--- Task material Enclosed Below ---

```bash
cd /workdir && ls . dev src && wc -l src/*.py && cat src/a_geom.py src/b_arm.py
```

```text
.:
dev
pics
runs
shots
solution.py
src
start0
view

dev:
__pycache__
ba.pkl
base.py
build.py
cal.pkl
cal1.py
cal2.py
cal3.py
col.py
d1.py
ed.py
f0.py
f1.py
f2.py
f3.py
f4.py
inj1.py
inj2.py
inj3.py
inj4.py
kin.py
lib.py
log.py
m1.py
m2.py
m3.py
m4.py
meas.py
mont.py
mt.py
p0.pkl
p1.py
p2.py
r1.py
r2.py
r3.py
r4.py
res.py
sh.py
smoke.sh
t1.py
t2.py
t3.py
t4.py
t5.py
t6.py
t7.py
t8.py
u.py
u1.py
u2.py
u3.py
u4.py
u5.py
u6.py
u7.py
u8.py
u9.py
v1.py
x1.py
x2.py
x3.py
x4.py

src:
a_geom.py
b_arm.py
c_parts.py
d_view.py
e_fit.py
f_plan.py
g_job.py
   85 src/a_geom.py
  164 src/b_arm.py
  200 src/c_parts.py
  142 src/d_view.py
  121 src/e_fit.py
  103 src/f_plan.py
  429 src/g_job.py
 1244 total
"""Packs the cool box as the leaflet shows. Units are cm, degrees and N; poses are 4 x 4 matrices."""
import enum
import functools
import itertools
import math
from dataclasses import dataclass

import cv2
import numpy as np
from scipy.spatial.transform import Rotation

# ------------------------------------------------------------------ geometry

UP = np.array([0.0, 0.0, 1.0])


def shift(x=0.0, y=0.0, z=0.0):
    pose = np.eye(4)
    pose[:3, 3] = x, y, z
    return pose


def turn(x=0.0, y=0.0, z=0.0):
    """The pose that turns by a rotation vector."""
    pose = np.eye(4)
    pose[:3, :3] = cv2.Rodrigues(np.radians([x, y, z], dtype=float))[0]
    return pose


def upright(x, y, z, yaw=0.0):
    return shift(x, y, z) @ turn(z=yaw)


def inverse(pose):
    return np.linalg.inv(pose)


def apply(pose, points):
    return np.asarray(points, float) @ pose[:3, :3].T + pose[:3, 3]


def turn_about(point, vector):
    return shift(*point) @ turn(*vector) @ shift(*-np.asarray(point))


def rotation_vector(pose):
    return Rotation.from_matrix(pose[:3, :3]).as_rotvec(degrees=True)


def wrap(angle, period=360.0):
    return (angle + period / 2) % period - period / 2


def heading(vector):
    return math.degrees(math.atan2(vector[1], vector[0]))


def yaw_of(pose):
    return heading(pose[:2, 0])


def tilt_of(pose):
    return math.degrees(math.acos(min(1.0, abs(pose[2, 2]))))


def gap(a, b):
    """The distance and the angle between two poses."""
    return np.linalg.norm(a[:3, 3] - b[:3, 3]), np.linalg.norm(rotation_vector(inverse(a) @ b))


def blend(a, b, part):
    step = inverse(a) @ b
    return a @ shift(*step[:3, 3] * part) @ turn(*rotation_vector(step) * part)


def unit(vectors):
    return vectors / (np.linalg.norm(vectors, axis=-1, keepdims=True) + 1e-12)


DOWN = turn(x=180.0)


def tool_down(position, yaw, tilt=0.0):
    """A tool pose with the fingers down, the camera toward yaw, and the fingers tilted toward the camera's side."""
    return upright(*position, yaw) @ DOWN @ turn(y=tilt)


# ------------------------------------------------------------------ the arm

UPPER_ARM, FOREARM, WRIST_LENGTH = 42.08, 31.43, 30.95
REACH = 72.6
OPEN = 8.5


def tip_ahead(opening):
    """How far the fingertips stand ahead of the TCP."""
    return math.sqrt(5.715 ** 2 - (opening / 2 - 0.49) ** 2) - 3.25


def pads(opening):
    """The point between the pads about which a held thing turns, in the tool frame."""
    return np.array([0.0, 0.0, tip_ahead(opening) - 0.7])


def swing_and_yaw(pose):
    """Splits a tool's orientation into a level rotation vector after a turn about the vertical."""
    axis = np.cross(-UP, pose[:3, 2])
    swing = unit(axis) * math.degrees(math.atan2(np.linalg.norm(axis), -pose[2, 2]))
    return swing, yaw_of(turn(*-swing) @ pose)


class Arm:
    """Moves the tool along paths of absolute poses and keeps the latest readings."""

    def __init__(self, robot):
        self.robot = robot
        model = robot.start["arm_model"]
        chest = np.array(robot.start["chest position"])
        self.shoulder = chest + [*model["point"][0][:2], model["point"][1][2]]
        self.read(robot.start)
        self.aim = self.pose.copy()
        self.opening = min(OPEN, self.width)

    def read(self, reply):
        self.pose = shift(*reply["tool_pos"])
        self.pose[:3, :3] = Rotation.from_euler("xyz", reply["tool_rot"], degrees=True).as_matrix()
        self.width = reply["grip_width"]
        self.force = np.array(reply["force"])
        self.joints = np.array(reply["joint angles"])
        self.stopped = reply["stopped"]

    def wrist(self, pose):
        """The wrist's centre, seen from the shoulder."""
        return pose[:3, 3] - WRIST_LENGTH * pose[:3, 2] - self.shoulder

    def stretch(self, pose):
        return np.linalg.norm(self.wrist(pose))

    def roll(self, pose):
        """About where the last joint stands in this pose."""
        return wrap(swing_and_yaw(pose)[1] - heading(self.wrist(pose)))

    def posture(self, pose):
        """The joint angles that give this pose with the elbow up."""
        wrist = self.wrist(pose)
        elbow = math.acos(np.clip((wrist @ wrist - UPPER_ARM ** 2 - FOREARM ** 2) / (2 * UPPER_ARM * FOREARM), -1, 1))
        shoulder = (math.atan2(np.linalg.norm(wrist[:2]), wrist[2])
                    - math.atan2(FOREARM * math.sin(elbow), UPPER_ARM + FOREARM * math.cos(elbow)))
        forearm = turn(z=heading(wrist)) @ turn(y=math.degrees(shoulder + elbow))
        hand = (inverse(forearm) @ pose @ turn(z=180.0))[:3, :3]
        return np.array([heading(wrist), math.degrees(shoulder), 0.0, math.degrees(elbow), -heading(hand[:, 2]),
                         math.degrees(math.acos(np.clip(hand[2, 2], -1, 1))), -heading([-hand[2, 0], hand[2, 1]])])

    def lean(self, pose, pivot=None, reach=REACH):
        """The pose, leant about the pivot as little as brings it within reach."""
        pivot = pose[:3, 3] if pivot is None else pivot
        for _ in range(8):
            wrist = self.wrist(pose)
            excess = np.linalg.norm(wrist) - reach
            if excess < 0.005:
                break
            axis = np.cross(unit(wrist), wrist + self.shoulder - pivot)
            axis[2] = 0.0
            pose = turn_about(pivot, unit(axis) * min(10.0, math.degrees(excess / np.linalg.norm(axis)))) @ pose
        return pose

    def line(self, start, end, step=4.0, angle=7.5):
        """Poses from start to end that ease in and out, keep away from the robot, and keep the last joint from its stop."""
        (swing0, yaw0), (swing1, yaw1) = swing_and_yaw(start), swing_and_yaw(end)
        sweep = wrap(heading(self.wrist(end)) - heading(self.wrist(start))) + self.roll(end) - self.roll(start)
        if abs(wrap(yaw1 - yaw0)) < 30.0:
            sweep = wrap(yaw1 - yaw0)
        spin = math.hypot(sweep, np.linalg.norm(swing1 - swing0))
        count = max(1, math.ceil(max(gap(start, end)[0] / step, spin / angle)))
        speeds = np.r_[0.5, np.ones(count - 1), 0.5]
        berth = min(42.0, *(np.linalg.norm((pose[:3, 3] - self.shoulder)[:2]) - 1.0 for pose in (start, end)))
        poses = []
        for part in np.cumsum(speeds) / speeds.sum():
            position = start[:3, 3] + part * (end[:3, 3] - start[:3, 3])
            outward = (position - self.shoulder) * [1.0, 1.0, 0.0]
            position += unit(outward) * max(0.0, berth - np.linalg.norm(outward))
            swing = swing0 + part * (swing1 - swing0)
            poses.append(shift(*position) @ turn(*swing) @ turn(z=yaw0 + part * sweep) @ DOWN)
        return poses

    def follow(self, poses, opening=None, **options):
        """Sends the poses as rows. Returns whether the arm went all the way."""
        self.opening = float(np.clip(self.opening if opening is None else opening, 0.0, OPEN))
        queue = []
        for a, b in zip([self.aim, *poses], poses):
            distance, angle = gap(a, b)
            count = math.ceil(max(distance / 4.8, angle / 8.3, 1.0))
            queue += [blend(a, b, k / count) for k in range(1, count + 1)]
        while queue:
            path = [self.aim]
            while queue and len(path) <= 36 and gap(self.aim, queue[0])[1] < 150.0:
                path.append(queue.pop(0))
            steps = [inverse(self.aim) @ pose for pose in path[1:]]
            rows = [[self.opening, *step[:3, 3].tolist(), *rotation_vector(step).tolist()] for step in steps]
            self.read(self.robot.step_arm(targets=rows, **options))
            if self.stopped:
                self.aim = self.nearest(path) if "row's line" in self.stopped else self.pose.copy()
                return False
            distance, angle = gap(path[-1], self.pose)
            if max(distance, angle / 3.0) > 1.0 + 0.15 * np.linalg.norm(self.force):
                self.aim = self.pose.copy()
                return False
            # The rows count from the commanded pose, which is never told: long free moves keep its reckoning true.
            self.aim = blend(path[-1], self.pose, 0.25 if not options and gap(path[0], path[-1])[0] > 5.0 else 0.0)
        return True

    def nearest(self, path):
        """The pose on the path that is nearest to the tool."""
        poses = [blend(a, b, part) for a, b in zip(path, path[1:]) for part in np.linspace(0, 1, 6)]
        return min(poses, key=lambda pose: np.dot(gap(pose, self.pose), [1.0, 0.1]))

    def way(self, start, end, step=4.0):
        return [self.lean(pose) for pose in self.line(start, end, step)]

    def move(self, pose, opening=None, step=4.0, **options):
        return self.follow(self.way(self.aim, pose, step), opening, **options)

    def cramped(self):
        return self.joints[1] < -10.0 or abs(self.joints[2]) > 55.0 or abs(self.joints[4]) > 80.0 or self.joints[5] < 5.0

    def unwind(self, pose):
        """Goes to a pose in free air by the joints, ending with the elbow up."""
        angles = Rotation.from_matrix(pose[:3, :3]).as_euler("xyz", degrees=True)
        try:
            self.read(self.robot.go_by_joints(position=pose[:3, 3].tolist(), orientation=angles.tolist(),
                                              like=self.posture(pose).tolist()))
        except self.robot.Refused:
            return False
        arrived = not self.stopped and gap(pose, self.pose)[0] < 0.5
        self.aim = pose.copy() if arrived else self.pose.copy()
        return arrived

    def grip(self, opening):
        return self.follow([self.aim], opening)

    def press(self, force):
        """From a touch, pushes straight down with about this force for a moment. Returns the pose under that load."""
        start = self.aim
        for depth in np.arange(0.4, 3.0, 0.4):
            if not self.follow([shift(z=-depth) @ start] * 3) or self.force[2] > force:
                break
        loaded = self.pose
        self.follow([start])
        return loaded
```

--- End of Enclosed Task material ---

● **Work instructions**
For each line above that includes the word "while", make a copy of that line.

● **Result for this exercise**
        while queue:
            while queue and len(path) <= 36 and gap(self.aim, queue[0])[1] < 150.0:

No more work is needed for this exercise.